Under the bundled payment model, healthcare providers receive a fixed payment for an episode of care based on historical claims. The payment includes when the patient is admitted and all related services up to 90 days after hospital discharge.

Catholic Health Initiatives created three teams to implement the alternative payment model, including a pre-admission team to evaluate and coordinate patients with care teams, an acute team to reduce lengths of stay, and a post-acute team to help transition patients out of the hospital.

“As a result of our participation in bundled payment initiatives, we have reduced readmissions by 46 percent and reduced utilization of skilled nursing facilities by 45 percent,” reported the representatives.

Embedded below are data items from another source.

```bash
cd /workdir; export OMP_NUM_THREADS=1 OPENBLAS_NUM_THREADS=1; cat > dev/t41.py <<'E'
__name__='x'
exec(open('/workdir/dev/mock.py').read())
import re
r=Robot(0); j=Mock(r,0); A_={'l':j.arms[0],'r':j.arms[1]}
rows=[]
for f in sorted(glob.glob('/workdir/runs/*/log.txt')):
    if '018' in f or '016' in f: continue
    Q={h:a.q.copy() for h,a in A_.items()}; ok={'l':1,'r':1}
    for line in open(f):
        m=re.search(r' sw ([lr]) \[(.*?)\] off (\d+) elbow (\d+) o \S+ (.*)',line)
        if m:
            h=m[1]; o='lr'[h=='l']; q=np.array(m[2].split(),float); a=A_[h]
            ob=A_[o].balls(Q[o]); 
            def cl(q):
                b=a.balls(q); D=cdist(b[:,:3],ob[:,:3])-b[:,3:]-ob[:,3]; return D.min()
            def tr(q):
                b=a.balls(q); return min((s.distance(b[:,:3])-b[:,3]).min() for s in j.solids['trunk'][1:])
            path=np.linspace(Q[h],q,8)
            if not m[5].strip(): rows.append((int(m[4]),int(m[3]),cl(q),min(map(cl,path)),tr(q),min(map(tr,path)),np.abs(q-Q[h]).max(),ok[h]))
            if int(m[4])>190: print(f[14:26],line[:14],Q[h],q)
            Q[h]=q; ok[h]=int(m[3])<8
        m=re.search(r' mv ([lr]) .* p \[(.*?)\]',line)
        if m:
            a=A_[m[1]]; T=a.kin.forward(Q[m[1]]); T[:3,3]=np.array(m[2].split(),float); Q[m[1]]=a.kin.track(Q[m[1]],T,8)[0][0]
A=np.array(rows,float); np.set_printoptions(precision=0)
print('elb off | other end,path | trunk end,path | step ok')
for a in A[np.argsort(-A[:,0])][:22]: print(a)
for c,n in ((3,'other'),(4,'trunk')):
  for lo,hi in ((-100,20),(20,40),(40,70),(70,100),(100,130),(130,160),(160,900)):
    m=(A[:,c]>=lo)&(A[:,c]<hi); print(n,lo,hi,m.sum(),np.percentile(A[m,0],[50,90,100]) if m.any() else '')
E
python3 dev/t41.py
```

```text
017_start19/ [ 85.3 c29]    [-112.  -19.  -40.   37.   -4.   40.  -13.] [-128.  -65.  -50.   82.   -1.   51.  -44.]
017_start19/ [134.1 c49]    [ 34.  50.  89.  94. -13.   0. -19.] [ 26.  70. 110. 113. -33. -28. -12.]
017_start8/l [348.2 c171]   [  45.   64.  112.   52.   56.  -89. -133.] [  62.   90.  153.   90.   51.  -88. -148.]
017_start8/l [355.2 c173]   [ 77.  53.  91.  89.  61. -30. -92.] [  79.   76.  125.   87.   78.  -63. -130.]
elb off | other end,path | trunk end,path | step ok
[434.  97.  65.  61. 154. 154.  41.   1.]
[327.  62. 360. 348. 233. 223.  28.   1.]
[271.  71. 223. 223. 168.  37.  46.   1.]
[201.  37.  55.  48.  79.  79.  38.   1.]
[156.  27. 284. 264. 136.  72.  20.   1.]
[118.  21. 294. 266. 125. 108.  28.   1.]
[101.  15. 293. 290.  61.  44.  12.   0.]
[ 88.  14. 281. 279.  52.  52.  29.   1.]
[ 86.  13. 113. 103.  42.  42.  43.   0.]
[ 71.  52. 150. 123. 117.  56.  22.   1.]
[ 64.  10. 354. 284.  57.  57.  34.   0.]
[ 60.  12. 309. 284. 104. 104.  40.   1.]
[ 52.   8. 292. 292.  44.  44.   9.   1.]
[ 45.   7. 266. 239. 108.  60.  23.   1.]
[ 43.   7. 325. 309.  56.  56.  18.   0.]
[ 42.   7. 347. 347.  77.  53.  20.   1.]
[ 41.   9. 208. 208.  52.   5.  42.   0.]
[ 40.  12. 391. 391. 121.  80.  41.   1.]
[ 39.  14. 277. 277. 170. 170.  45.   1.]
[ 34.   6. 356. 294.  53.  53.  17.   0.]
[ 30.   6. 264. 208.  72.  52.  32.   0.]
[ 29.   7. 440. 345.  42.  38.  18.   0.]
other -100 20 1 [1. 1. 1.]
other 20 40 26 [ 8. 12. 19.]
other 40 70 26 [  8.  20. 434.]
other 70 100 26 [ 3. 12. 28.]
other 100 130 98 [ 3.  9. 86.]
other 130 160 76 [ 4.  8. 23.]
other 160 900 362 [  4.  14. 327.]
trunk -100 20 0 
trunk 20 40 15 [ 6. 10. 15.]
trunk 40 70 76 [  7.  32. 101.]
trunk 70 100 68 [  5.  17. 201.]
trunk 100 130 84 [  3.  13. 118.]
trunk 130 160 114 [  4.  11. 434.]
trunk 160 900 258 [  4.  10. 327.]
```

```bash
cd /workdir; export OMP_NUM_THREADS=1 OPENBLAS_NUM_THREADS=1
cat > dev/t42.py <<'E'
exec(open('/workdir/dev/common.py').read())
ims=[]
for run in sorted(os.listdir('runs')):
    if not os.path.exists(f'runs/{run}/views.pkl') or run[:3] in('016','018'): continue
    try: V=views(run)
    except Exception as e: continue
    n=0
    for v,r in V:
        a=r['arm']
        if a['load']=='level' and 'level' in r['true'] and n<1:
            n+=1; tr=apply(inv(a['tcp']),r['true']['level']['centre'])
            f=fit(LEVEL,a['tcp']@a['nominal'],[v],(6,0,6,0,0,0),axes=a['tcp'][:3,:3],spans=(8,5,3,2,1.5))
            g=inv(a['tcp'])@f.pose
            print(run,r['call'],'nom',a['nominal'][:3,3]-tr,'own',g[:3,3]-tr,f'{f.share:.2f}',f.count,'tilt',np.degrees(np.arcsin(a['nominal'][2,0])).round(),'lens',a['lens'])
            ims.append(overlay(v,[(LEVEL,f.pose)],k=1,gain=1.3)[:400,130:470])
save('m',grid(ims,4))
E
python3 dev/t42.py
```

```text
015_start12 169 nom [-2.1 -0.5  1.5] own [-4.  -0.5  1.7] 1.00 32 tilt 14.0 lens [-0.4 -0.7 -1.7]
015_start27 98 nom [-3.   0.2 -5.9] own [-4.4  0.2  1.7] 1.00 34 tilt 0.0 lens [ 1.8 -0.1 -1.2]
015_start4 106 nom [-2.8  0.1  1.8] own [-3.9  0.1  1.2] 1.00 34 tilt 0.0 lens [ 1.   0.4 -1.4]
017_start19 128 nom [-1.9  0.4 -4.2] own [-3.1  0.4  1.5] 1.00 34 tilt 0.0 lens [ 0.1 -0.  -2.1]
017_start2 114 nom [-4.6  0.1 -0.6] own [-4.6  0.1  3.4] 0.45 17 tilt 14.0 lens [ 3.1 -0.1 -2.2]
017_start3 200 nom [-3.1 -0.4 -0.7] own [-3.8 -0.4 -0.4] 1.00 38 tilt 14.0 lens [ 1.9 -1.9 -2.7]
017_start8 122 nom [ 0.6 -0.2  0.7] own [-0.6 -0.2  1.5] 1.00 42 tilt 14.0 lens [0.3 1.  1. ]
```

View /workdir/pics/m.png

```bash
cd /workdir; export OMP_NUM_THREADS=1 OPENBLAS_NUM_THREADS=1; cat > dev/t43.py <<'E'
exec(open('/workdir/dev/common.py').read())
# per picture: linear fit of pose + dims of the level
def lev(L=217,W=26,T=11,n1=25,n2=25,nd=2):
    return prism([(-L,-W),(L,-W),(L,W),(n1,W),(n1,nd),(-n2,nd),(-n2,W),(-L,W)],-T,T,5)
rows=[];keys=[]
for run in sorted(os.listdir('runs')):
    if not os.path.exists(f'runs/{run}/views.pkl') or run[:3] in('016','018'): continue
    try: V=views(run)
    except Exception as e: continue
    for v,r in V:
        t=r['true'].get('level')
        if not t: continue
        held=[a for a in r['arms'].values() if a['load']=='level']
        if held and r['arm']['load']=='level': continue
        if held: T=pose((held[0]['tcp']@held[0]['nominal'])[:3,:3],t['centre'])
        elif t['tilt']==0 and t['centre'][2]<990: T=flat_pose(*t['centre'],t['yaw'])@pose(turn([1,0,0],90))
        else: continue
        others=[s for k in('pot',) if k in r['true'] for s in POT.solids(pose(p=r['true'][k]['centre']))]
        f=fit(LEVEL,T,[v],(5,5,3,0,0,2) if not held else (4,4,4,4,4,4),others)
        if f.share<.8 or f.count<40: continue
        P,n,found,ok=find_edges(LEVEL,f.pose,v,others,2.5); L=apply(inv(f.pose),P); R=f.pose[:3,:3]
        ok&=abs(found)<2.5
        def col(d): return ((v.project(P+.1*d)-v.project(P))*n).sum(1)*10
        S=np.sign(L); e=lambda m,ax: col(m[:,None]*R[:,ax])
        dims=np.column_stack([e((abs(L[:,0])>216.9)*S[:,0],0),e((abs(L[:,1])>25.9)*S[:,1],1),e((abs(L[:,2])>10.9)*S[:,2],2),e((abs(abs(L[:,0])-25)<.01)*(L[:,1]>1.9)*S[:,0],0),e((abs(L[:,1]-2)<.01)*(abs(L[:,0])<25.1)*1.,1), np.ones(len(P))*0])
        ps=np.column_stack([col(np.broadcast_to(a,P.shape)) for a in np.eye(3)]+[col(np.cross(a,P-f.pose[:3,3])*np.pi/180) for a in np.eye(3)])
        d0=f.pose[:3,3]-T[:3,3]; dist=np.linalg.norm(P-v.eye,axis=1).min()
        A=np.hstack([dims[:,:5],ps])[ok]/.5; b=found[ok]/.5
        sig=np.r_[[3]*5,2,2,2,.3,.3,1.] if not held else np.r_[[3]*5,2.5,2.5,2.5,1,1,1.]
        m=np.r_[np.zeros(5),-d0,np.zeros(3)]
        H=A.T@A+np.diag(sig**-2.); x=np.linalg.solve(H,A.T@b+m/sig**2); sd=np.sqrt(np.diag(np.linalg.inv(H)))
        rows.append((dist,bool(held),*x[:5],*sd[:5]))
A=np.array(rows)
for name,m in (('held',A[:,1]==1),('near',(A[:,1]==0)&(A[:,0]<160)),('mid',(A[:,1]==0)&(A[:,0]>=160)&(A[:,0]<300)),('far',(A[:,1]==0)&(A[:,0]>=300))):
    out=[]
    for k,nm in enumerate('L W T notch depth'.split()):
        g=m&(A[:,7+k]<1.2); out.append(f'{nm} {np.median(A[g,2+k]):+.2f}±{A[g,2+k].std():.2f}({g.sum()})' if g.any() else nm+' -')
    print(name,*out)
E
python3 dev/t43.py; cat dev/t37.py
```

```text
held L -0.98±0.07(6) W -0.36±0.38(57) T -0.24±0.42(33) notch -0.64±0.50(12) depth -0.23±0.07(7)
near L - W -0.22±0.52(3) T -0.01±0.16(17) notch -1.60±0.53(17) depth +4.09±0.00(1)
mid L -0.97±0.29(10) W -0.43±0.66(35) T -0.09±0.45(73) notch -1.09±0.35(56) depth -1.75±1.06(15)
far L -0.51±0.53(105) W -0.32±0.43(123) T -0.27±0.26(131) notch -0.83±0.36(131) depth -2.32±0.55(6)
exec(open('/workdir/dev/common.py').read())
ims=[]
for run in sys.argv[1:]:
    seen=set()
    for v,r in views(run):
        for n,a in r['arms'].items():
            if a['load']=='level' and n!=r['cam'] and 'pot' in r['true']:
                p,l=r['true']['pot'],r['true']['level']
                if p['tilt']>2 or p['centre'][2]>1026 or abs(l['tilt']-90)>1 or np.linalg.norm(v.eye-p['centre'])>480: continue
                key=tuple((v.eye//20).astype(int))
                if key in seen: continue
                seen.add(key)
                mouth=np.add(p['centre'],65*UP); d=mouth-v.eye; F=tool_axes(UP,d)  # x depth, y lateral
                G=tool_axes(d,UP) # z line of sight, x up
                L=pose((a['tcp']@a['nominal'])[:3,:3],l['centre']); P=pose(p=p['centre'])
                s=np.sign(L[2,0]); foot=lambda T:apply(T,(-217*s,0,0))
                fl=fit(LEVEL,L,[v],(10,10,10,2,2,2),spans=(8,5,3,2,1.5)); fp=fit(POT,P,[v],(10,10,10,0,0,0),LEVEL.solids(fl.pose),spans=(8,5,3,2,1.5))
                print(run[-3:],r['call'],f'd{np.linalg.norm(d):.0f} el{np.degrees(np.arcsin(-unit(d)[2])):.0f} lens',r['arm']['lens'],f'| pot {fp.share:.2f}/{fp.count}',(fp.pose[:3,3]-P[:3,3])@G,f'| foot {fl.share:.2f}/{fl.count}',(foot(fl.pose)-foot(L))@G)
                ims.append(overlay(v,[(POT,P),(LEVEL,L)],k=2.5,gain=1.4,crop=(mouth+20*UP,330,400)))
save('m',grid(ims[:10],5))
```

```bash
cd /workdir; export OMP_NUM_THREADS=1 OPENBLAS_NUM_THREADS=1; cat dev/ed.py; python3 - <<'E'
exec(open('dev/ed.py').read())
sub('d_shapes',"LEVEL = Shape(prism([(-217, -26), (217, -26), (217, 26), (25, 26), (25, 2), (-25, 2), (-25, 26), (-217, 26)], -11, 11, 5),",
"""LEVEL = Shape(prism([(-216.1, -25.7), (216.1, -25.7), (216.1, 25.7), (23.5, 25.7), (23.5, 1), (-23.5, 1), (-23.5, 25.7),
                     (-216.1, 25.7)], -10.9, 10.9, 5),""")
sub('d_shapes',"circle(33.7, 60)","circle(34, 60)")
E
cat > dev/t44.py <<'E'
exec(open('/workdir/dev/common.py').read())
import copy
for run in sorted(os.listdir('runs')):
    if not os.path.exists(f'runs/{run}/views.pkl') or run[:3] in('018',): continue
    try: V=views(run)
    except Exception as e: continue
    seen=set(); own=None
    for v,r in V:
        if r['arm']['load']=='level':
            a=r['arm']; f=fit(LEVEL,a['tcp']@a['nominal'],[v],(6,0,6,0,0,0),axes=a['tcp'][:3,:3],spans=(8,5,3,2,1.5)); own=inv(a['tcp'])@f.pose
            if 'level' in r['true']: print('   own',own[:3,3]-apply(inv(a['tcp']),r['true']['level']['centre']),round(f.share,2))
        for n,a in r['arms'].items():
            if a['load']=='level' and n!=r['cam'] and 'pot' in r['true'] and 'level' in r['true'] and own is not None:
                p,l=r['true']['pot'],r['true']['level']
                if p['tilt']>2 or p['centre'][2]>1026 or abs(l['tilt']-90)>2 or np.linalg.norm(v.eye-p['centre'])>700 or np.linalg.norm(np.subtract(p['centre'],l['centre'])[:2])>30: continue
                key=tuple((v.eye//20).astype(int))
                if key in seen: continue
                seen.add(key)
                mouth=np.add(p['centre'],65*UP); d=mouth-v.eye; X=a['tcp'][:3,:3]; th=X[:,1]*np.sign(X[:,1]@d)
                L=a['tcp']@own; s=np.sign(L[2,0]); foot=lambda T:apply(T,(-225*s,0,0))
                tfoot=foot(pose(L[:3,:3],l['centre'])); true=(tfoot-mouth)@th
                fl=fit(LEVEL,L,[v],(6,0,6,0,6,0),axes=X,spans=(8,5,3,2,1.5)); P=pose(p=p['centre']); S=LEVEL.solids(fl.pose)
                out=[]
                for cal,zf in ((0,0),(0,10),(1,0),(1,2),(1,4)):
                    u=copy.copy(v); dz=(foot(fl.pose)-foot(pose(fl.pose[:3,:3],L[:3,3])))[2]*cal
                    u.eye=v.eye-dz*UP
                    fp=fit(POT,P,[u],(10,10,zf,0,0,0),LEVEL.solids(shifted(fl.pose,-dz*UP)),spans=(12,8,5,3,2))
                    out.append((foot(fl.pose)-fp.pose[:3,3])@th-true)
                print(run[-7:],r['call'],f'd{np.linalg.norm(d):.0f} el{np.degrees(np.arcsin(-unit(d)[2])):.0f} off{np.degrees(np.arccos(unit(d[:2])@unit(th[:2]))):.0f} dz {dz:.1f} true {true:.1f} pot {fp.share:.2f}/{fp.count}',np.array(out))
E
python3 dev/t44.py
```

Through the program, the healthcare organization receives episode-related data from Medicare once a month, which helps to assess how the organization is managing patients, readmission rates, and other quality measures. Medicare also provides more information about where patients are being treated, including outside of the system.

Participants in the program urged CMS to allow more savings to by shared with physicians, which would maximize collaboration. It would be beneficial to elucidate rules with post-acute providers, such as skilled nursing facilities, which would allow for more flexibility in selecting appropriate post-acute providers.

While the guide presents more vignettes on several other alternative payment models, CAPG aims to demonstrate how these reimbursement structures work to improve patient care and advance innovation in healthcare delivery, noted Mara McDermott, CAPG’s Vice President of Federal Affairs.